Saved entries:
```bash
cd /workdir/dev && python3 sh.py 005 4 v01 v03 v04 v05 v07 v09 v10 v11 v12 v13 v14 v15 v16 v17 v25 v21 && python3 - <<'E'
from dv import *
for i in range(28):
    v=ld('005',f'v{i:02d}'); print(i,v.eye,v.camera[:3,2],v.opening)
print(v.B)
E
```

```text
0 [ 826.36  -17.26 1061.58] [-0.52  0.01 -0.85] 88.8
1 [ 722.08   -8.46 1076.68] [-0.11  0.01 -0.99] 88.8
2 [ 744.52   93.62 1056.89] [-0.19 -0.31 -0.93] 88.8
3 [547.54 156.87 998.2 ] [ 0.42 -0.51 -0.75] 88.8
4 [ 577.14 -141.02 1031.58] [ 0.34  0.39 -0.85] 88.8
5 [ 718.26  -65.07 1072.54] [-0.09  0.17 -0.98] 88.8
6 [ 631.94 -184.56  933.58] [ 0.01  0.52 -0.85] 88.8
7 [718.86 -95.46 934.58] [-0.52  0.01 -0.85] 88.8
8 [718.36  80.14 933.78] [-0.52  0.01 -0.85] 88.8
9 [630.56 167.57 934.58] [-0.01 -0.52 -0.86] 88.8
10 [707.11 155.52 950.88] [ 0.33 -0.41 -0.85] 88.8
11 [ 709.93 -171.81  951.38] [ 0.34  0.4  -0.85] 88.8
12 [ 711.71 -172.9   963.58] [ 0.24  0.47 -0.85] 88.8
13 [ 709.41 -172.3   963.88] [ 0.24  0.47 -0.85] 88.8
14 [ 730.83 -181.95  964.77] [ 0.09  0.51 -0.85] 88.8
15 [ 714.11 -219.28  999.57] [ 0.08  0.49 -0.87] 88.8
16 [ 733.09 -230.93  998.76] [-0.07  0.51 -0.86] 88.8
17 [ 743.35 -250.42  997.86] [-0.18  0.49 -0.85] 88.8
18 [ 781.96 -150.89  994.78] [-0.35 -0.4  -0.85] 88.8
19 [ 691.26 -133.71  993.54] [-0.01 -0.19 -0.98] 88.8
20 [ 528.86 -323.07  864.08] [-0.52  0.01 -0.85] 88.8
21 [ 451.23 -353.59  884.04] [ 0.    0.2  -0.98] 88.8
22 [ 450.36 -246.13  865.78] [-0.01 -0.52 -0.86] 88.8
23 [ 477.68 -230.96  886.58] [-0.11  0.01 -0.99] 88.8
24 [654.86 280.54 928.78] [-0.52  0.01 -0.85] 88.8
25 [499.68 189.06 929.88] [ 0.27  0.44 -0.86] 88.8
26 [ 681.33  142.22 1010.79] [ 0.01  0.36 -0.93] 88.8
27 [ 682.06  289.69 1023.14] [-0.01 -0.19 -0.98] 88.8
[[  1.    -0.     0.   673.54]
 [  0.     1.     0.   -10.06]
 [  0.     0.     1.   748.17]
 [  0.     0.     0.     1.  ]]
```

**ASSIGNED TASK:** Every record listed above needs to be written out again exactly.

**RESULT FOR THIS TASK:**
```bash
cd /workdir/dev && python3 sh.py 005 4 v01 v03 v04 v05 v07 v09 v10 v11 v12 v13 v14 v15 v16 v17 v25 v21 && python3 - <<'E'
from dv import *
for i in range(28):
    v=ld('005',f'v{i:02d}'); print(i,v.eye,v.camera[:3,2],v.opening)
print(v.B)
E
```

```text
0 [ 826.36  -17.26 1061.58] [-0.52  0.01 -0.85] 88.8
1 [ 722.08   -8.46 1076.68] [-0.11  0.01 -0.99] 88.8
2 [ 744.52   93.62 1056.89] [-0.19 -0.31 -0.93] 88.8
3 [547.54 156.87 998.2 ] [ 0.42 -0.51 -0.75] 88.8
4 [ 577.14 -141.02 1031.58] [ 0.34  0.39 -0.85] 88.8
5 [ 718.26  -65.07 1072.54] [-0.09  0.17 -0.98] 88.8
6 [ 631.94 -184.56  933.58] [ 0.01  0.52 -0.85] 88.8
7 [718.86 -95.46 934.58] [-0.52  0.01 -0.85] 88.8
8 [718.36  80.14 933.78] [-0.52  0.01 -0.85] 88.8
9 [630.56 167.57 934.58] [-0.01 -0.52 -0.86] 88.8
10 [707.11 155.52 950.88] [ 0.33 -0.41 -0.85] 88.8
11 [ 709.93 -171.81  951.38] [ 0.34  0.4  -0.85] 88.8
12 [ 711.71 -172.9   963.58] [ 0.24  0.47 -0.85] 88.8
13 [ 709.41 -172.3   963.88] [ 0.24  0.47 -0.85] 88.8
14 [ 730.83 -181.95  964.77] [ 0.09  0.51 -0.85] 88.8
15 [ 714.11 -219.28  999.57] [ 0.08  0.49 -0.87] 88.8
16 [ 733.09 -230.93  998.76] [-0.07  0.51 -0.86] 88.8
17 [ 743.35 -250.42  997.86] [-0.18  0.49 -0.85] 88.8
18 [ 781.96 -150.89  994.78] [-0.35 -0.4  -0.85] 88.8
19 [ 691.26 -133.71  993.54] [-0.01 -0.19 -0.98] 88.8
20 [ 528.86 -323.07  864.08] [-0.52  0.01 -0.85] 88.8
21 [ 451.23 -353.59  884.04] [ 0.    0.2  -0.98] 88.8
22 [ 450.36 -246.13  865.78] [-0.01 -0.52 -0.86] 88.8
23 [ 477.68 -230.96  886.58] [-0.11  0.01 -0.99] 88.8
24 [654.86 280.54 928.78] [-0.52  0.01 -0.85] 88.8
25 [499.68 189.06 929.88] [ 0.27  0.44 -0.86] 88.8
26 [ 681.33  142.22 1010.79] [ 0.01  0.36 -0.93] 88.8
27 [ 682.06  289.69 1023.14] [-0.01 -0.19 -0.98] 88.8
[[  1.    -0.     0.   673.54]
 [  0.     1.     0.   -10.06]
 [  0.     0.     1.   748.17]
 [  0.     0.     0.     1.  ]]
```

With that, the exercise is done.